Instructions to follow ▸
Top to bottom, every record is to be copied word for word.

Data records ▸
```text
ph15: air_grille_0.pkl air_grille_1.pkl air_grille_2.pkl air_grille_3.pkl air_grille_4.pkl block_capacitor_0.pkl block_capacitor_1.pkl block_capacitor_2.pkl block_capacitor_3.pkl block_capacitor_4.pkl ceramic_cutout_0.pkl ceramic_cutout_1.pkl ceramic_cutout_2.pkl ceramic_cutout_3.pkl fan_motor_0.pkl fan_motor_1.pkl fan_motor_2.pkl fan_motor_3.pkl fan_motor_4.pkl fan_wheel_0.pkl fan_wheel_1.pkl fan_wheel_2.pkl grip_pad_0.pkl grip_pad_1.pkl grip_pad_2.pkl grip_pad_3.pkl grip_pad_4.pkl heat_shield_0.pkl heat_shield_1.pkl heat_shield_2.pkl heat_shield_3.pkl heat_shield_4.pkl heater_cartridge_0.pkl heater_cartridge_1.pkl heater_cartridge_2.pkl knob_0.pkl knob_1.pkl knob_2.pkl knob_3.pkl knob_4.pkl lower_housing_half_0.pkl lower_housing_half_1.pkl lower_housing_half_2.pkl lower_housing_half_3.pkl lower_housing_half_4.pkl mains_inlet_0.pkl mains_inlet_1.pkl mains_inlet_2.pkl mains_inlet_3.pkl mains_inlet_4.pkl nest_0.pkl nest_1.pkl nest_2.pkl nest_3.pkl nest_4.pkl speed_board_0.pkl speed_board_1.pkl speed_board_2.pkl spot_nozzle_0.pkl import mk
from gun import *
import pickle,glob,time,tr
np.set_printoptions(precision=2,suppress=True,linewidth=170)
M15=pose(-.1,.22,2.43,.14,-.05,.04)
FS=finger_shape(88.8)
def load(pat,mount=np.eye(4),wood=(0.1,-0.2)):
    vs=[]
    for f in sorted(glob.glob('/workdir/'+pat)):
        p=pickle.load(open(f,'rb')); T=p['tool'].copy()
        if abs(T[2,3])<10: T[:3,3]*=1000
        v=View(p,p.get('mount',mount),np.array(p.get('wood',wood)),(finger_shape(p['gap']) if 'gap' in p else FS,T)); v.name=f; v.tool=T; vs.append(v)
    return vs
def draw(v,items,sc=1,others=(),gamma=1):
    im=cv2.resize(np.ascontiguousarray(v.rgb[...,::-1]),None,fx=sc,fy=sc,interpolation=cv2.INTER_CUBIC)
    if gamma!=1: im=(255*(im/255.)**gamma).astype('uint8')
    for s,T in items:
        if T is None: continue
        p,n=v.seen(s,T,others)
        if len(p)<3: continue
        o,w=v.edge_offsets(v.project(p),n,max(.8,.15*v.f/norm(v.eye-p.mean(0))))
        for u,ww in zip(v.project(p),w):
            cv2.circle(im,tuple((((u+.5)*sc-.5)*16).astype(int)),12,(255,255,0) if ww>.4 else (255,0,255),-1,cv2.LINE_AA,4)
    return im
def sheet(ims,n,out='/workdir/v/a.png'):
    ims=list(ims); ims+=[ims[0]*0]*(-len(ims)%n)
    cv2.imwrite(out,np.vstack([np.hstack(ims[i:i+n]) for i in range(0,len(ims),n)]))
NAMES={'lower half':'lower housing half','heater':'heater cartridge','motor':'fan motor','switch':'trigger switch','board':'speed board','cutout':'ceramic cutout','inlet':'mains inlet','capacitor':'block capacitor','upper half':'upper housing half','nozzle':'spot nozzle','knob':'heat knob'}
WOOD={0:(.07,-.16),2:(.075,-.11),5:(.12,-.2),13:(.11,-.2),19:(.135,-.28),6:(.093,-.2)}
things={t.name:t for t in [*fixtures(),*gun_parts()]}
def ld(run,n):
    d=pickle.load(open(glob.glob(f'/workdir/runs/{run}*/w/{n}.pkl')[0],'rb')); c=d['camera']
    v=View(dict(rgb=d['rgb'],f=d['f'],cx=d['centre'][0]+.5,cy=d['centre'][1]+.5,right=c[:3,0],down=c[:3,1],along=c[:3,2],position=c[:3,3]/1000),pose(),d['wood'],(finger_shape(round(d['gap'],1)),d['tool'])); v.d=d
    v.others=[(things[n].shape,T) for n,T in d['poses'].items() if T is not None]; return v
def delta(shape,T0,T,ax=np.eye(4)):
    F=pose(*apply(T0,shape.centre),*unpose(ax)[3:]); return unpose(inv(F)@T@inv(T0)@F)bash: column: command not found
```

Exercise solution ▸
```text
ph15: air_grille_0.pkl air_grille_1.pkl air_grille_2.pkl air_grille_3.pkl air_grille_4.pkl block_capacitor_0.pkl block_capacitor_1.pkl block_capacitor_2.pkl block_capacitor_3.pkl block_capacitor_4.pkl ceramic_cutout_0.pkl ceramic_cutout_1.pkl ceramic_cutout_2.pkl ceramic_cutout_3.pkl fan_motor_0.pkl fan_motor_1.pkl fan_motor_2.pkl fan_motor_3.pkl fan_motor_4.pkl fan_wheel_0.pkl fan_wheel_1.pkl fan_wheel_2.pkl grip_pad_0.pkl grip_pad_1.pkl grip_pad_2.pkl grip_pad_3.pkl grip_pad_4.pkl heat_shield_0.pkl heat_shield_1.pkl heat_shield_2.pkl heat_shield_3.pkl heat_shield_4.pkl heater_cartridge_0.pkl heater_cartridge_1.pkl heater_cartridge_2.pkl knob_0.pkl knob_1.pkl knob_2.pkl knob_3.pkl knob_4.pkl lower_housing_half_0.pkl lower_housing_half_1.pkl lower_housing_half_2.pkl lower_housing_half_3.pkl lower_housing_half_4.pkl mains_inlet_0.pkl mains_inlet_1.pkl mains_inlet_2.pkl mains_inlet_3.pkl mains_inlet_4.pkl nest_0.pkl nest_1.pkl nest_2.pkl nest_3.pkl nest_4.pkl speed_board_0.pkl speed_board_1.pkl speed_board_2.pkl spot_nozzle_0.pkl import mk
from gun import *
import pickle,glob,time,tr
np.set_printoptions(precision=2,suppress=True,linewidth=170)
M15=pose(-.1,.22,2.43,.14,-.05,.04)
FS=finger_shape(88.8)
def load(pat,mount=np.eye(4),wood=(0.1,-0.2)):
    vs=[]
    for f in sorted(glob.glob('/workdir/'+pat)):
        p=pickle.load(open(f,'rb')); T=p['tool'].copy()
        if abs(T[2,3])<10: T[:3,3]*=1000
        v=View(p,p.get('mount',mount),np.array(p.get('wood',wood)),(finger_shape(p['gap']) if 'gap' in p else FS,T)); v.name=f; v.tool=T; vs.append(v)
    return vs
def draw(v,items,sc=1,others=(),gamma=1):
    im=cv2.resize(np.ascontiguousarray(v.rgb[...,::-1]),None,fx=sc,fy=sc,interpolation=cv2.INTER_CUBIC)
    if gamma!=1: im=(255*(im/255.)**gamma).astype('uint8')
    for s,T in items:
        if T is None: continue
        p,n=v.seen(s,T,others)
        if len(p)<3: continue
        o,w=v.edge_offsets(v.project(p),n,max(.8,.15*v.f/norm(v.eye-p.mean(0))))
        for u,ww in zip(v.project(p),w):
            cv2.circle(im,tuple((((u+.5)*sc-.5)*16).astype(int)),12,(255,255,0) if ww>.4 else (255,0,255),-1,cv2.LINE_AA,4)
    return im
def sheet(ims,n,out='/workdir/v/a.png'):
    ims=list(ims); ims+=[ims[0]*0]*(-len(ims)%n)
    cv2.imwrite(out,np.vstack([np.hstack(ims[i:i+n]) for i in range(0,len(ims),n)]))
NAMES={'lower half':'lower housing half','heater':'heater cartridge','motor':'fan motor','switch':'trigger switch','board':'speed board','cutout':'ceramic cutout','inlet':'mains inlet','capacitor':'block capacitor','upper half':'upper housing half','nozzle':'spot nozzle','knob':'heat knob'}
WOOD={0:(.07,-.16),2:(.075,-.11),5:(.12,-.2),13:(.11,-.2),19:(.135,-.28),6:(.093,-.2)}
things={t.name:t for t in [*fixtures(),*gun_parts()]}
def ld(run,n):
    d=pickle.load(open(glob.glob(f'/workdir/runs/{run}*/w/{n}.pkl')[0],'rb')); c=d['camera']
    v=View(dict(rgb=d['rgb'],f=d['f'],cx=d['centre'][0]+.5,cy=d['centre'][1]+.5,right=c[:3,0],down=c[:3,1],along=c[:3,2],position=c[:3,3]/1000),pose(),d['wood'],(finger_shape(round(d['gap'],1)),d['tool'])); v.d=d
    v.others=[(things[n].shape,T) for n,T in d['poses'].items() if T is not None]; return v
def delta(shape,T0,T,ax=np.eye(4)):
    F=pose(*apply(T0,shape.centre),*unpose(ax)[3:]); return unpose(inv(F)@T@inv(T0)@F)bash: column: command not found
```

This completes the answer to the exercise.